An ellipse centered at the origin is described by the equation ((x^2)/(a^2))+ ((y^2)/(b^2)) =1

(a) Set up an integral for the volume of the ellipsoid generated when the region defined by ((x^2)/(a^2))+ ((y^2)/(b^2)) =1 is revolved about the x-axis. Do not evaluate the integral.

b) Set up an integral for the volume of the ellipsoid generated when the region de ned by ((x^2)/(a^2))+ ((y^2)/(b^2)) =1 is revolved about the y-axis. Do not evaluate the integral.

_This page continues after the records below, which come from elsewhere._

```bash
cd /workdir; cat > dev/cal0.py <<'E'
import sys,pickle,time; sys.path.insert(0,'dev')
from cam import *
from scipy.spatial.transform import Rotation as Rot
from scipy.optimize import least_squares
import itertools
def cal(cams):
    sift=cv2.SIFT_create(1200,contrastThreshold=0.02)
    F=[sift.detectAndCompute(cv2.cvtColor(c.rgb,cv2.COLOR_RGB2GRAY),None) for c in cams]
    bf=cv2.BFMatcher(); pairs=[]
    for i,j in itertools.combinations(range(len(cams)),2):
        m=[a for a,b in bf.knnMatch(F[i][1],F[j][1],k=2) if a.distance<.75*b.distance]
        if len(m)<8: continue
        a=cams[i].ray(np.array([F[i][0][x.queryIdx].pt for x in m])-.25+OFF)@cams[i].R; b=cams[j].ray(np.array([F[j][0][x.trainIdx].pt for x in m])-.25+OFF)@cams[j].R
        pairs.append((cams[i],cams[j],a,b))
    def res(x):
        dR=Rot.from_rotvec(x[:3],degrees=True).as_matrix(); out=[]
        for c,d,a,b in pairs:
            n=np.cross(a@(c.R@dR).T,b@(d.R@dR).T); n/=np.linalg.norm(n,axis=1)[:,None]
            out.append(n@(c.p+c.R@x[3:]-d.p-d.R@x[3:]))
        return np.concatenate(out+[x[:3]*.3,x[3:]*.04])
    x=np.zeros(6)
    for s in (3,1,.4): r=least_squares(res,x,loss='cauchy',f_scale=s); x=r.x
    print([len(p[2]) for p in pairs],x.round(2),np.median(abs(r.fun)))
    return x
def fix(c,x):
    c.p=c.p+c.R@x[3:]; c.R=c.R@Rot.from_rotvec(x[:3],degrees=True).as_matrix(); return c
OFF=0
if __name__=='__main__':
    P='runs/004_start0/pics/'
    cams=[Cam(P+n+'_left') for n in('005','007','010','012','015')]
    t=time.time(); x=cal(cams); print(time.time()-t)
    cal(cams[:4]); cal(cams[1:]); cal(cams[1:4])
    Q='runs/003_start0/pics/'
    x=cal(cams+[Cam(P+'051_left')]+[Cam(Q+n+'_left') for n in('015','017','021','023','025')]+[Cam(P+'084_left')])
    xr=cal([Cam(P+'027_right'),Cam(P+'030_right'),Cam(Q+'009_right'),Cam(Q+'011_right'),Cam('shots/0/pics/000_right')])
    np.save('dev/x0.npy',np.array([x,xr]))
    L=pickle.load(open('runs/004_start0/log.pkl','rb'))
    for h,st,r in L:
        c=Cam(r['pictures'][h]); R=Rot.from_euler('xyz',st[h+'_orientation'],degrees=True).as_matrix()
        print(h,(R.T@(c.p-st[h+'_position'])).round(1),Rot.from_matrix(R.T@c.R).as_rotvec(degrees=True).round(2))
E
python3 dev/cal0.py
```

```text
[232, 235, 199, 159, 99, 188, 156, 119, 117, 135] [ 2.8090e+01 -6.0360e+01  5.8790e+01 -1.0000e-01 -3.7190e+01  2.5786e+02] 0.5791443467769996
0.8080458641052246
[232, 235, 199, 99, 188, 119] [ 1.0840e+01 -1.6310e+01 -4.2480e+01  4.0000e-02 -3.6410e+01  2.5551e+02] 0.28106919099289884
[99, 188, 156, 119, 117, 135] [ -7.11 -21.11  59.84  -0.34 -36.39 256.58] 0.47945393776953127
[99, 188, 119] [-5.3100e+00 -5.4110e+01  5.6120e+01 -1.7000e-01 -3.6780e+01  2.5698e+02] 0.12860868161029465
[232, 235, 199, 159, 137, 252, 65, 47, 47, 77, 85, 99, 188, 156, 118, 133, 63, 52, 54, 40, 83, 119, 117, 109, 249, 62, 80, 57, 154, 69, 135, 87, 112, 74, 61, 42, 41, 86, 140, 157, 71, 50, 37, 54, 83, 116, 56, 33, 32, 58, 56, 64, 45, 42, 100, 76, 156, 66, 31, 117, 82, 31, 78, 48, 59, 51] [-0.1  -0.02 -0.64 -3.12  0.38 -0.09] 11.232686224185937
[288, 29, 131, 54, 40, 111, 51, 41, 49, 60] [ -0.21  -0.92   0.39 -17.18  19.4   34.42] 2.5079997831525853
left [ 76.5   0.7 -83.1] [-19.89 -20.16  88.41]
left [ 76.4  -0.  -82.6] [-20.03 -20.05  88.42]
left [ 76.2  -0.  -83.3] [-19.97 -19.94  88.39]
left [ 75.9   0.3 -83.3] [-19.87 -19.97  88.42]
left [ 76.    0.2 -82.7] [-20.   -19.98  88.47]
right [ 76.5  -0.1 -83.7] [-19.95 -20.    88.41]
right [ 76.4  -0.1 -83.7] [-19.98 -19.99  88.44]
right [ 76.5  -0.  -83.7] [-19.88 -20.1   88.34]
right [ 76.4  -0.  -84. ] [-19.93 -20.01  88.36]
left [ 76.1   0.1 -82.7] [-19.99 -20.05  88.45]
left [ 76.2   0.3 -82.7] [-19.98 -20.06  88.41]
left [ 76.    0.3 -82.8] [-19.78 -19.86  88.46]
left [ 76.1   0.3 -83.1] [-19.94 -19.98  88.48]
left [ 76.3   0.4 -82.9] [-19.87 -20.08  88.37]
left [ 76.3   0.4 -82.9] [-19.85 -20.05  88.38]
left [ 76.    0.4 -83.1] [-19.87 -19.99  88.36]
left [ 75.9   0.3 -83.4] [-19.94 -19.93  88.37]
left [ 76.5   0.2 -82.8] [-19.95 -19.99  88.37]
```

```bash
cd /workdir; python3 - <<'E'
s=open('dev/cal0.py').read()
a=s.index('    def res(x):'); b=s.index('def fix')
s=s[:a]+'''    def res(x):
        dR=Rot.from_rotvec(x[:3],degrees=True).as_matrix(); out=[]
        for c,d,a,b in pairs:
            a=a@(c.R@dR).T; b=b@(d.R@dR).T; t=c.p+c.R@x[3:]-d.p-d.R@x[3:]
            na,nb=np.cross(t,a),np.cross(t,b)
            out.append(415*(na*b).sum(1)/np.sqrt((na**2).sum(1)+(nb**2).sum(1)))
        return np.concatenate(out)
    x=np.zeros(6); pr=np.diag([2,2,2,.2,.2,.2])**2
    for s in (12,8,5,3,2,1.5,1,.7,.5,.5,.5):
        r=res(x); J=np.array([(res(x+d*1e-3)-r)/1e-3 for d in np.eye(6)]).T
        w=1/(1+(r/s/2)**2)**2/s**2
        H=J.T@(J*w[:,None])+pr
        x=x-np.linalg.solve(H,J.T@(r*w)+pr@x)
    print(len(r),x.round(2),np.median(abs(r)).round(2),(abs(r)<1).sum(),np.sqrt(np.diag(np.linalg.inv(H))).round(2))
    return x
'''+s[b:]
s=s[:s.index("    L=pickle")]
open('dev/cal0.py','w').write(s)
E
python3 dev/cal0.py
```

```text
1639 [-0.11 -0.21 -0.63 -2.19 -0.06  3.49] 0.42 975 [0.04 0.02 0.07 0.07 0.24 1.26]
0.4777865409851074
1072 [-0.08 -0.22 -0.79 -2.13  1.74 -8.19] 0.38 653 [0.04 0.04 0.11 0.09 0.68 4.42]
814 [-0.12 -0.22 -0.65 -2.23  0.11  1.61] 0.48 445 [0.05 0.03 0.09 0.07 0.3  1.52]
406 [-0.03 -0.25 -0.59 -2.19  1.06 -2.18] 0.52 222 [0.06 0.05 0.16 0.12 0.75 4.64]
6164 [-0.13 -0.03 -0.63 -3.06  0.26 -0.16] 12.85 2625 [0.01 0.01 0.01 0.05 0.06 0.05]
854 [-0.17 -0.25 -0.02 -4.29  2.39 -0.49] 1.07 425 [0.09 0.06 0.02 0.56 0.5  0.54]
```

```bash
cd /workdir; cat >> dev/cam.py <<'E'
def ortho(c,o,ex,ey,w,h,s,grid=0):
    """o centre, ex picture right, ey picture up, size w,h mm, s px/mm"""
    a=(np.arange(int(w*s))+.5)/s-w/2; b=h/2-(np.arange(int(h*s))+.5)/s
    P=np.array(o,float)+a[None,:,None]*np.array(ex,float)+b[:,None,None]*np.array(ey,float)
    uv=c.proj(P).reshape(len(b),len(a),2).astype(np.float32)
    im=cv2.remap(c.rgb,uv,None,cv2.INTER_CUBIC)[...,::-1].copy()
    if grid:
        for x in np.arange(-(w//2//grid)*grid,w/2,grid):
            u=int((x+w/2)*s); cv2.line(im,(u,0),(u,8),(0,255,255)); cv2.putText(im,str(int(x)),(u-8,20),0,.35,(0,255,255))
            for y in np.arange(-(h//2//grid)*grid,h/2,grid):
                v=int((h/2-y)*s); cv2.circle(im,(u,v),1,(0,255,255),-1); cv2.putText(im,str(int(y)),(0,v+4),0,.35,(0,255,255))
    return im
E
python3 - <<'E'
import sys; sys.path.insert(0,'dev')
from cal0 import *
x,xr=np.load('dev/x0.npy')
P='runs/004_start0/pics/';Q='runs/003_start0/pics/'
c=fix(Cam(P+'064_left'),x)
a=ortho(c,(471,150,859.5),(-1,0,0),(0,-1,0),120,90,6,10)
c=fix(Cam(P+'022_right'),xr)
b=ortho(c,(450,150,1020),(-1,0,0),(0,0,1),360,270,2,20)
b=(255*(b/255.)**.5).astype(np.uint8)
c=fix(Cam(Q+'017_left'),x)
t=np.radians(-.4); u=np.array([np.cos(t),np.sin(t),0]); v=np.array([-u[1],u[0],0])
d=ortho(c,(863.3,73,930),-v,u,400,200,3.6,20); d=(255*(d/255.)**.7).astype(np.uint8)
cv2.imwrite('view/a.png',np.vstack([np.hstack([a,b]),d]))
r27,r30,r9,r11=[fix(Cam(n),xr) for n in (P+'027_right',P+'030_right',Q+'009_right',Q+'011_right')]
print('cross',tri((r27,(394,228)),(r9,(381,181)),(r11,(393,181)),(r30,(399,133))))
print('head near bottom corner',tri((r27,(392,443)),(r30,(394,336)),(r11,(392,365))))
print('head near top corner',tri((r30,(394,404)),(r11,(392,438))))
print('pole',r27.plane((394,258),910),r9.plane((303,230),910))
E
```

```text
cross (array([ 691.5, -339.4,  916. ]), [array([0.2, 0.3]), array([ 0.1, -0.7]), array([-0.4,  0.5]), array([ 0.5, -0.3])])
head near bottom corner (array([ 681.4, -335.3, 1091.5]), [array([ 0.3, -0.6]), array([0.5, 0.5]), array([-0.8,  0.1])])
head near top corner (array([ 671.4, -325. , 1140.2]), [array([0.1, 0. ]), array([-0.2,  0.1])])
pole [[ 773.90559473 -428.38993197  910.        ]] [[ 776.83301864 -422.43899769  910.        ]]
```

(c) Should the results of (a) and (b) agree? Explain.

quantatanu | Student

if we interchange "a" by "b" and "x" by "y" then the ellipse looks just the same, so

a)  If the ellipse is revolved around x-axis, we must replace "a" by "b" just in the earlier answer that I am pasting at the end of this answer.

so

volume of ellipsoid of revolution = (2 Pi Integral [dy' (1-y'^2)] from

0 to 1) * ba  (instead of "ab" but

its the same)

b)  If the ellipse is revolved around "y-axis", then the problem we have already solved earlier, that is

volume of ellipsoid of revolution = (2 Pi Integral [dy' (1-y'^2)] from

0 to 1) * ab

c) the results of (a) and (b) should agree because the reason I have already told in the beginning, I repeat:

if we interchange "a" by "b" and "x" by "y" then the ellipse looks just the same.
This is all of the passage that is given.